Bone Abstracts (2016) 5 OC5.5 | DOI: 10.1530/boneabs.5.OC5.5

The relationship between muscle strength and bone outcomes in ageing UK men

Ayse Zengin1, Stephen R Pye2, Michael J Cook2, Judith E Adams3, Frederick C W Wu4, Terrence W O’Neill2,5 & Kate A Ward1


1Medical Research Council Human Nutrition Research, Cambridge, UK; 2Faculty of Medical and Human Sciences, Arthritis Research UK Centre for Epidemiology, Institute of Inflammation and Repair, Manchester Academic Health Science Centre, University of Manchester, Manchester, UK; 3Radiology and Manchester Academic Health Science Centre (MAHSC), Manchester Royal Infirmary, Central Manchester University Hospitals NHS Foundation Trust and University of Manchester, Manchester, UK; 4Andrology Research Unit, Manchester Academic Health Science Centre (MAHSC), The University of Manchester, Manchester, UK; 5NIHR Manchester Musculoskeletal Biomedical Research Unit, Central Manchester NHS Foundation Trust, Manchester Academic Health Science Centre, Manchester, UK; 6MRC Lifecourse Epidemiology Unit, University of Southampton, Southampton, UK.


Morbidity and mortality are associated with osteoporosis and sarcopenia. There are few data describing the associations between functional measures of muscle and bone. Therefore, the aim of this study was to examine the associations of muscle strength and tibial bone outcomes in ageing men.

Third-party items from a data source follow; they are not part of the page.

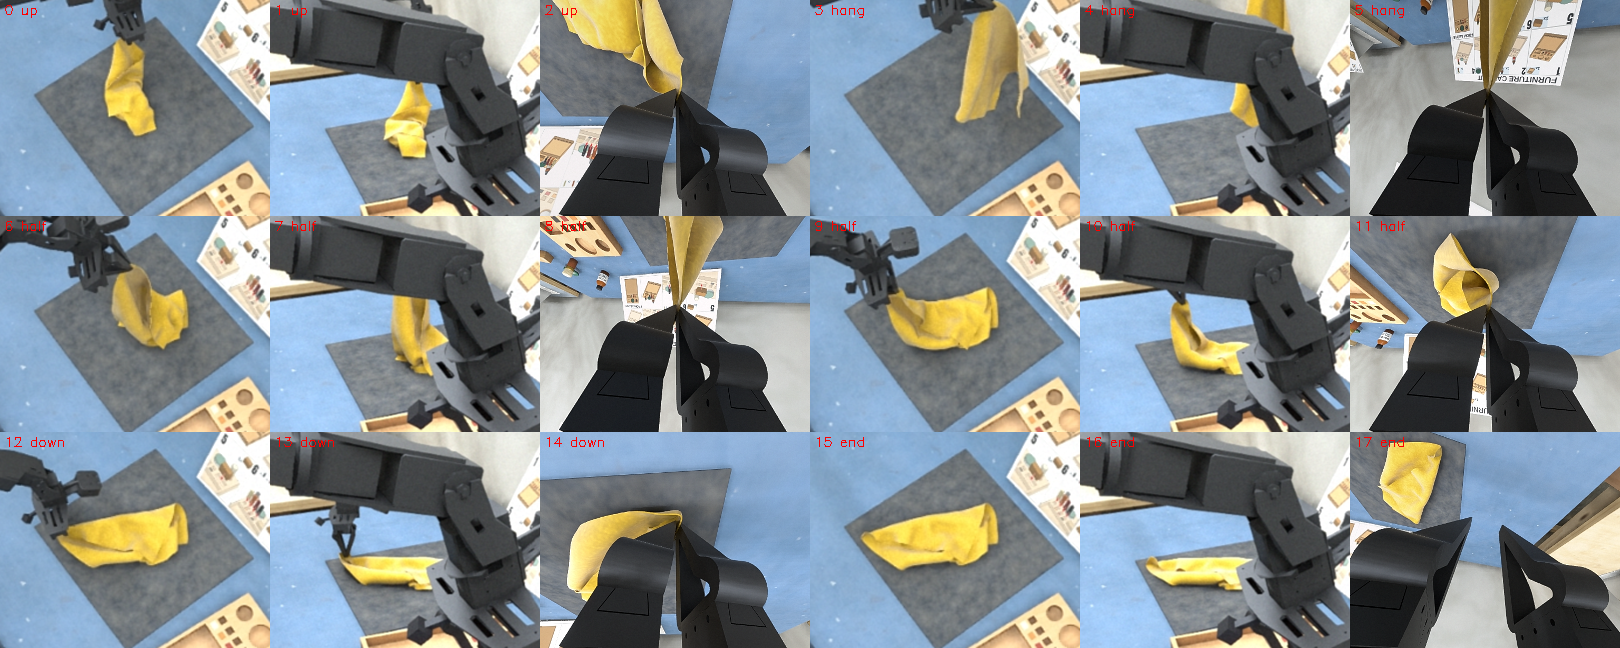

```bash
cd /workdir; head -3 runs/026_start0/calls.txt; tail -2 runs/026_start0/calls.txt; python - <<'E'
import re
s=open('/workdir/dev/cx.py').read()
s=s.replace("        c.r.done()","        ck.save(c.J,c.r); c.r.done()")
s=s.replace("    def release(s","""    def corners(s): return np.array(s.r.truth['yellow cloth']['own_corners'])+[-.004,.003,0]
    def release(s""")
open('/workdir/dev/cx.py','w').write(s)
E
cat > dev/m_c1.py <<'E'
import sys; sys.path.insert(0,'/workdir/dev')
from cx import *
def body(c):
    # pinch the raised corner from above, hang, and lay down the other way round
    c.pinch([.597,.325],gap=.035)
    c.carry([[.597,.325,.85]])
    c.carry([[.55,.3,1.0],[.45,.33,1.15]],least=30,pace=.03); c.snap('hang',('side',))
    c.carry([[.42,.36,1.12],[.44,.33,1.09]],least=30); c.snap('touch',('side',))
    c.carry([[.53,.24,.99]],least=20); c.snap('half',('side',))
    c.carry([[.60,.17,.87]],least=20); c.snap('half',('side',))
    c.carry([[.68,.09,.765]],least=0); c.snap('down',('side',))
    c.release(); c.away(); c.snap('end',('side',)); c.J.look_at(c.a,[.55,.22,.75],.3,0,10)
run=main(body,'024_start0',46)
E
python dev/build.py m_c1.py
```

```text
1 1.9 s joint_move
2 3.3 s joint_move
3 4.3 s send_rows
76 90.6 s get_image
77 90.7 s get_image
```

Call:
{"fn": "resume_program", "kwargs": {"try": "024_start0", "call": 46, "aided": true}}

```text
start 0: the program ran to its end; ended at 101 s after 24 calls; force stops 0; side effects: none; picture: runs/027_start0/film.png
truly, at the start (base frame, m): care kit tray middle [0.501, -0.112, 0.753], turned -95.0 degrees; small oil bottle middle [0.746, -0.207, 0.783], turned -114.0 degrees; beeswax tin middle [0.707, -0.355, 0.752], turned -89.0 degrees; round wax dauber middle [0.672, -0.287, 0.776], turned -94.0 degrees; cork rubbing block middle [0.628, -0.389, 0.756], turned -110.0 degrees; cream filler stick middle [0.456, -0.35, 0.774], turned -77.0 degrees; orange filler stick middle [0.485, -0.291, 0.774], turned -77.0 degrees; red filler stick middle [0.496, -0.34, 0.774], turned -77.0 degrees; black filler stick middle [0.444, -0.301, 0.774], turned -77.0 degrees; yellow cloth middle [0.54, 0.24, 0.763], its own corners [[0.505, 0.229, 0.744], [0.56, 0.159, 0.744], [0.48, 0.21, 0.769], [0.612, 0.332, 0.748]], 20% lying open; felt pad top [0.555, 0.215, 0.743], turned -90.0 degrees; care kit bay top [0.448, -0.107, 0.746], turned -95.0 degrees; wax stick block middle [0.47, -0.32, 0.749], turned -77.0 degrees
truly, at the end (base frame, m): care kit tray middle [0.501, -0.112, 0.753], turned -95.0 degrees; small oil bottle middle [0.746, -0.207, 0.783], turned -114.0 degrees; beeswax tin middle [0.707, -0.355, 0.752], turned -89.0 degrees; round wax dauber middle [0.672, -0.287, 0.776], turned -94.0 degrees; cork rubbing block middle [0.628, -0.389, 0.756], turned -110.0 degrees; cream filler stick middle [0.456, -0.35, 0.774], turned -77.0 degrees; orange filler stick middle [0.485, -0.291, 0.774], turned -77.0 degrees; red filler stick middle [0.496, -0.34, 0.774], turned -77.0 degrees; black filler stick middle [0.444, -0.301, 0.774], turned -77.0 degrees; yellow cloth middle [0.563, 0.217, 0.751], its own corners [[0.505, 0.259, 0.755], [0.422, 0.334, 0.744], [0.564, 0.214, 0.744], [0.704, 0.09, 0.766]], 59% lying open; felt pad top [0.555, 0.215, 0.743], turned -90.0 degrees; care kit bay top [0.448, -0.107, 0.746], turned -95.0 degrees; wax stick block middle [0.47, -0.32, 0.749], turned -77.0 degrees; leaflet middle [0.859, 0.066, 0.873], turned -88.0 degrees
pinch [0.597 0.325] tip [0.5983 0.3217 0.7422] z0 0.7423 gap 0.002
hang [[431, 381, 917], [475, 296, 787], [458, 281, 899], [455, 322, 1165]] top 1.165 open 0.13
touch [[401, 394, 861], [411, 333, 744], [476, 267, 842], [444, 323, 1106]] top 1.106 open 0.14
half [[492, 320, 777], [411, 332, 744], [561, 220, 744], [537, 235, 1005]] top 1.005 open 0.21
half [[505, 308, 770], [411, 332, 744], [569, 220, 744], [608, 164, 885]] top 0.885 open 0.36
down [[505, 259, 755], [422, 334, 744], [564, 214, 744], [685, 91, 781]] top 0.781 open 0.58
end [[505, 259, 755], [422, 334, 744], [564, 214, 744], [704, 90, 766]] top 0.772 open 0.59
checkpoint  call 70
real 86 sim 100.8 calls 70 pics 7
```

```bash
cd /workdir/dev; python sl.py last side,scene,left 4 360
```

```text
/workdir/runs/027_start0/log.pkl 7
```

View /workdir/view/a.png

Men (n=301) aged 40–85 years were recruited in UK (201-White, 43-Black, 57-South-Asian). pQCT was performed at the 38 and 66% tibia with the outcome measures: cortical bone mineral content (Ct.BMC), cross-sectional area (CSA), and cross-sectional moment of inertia (CSMI). Muscle strength was assessed by jumping mechanography: a single 2-leg counter-jump to calculate muscle force (kN) and power (kW). Linear regression was used to explore the relationship between force and bone outcomes, adjusting for ethnicity, age, weight and height. Similar analyses were used to identify the effects of power and age, and included pairwise comparisons due to finding ethnicity-age interactions. Results are expressed as β-coefficients (95% CI) of percentage unit change in force/age.

Muscle force was a significant predictor of bone. At the 38% site, for every 1-unit increase in force, there was an increase of 8.5% (3.6, 13.4) in Ct.BMC; 9.3% (5.4, 13.2) in CSA and 18.6% (11.1, 26.2) in CSMI (all P<0.001). Similar effects were seen at the 66% site. There were no effects of ethnicity in force predicting tibial bone outcomes. Muscle power significantly declined with age in all groups: Whites (−1.9%; −2.1, −1.7), Blacks (−1.3%; −1.8, −0.8), South-Asians (−1.8%; −2.3, −1.3). There was a trend for an interaction with ethnicity in the power and age relationship, with a significant difference between White and Black men (P=0.03).

Muscle force positively predicted bone outcomes in ageing men. An absence of an ethnic effect suggests biomechanical adaptations are the main driver of this association. In contrast, the relationship between power and age was different between ethnicities suggesting a greater environmental influence which may contribute to falls.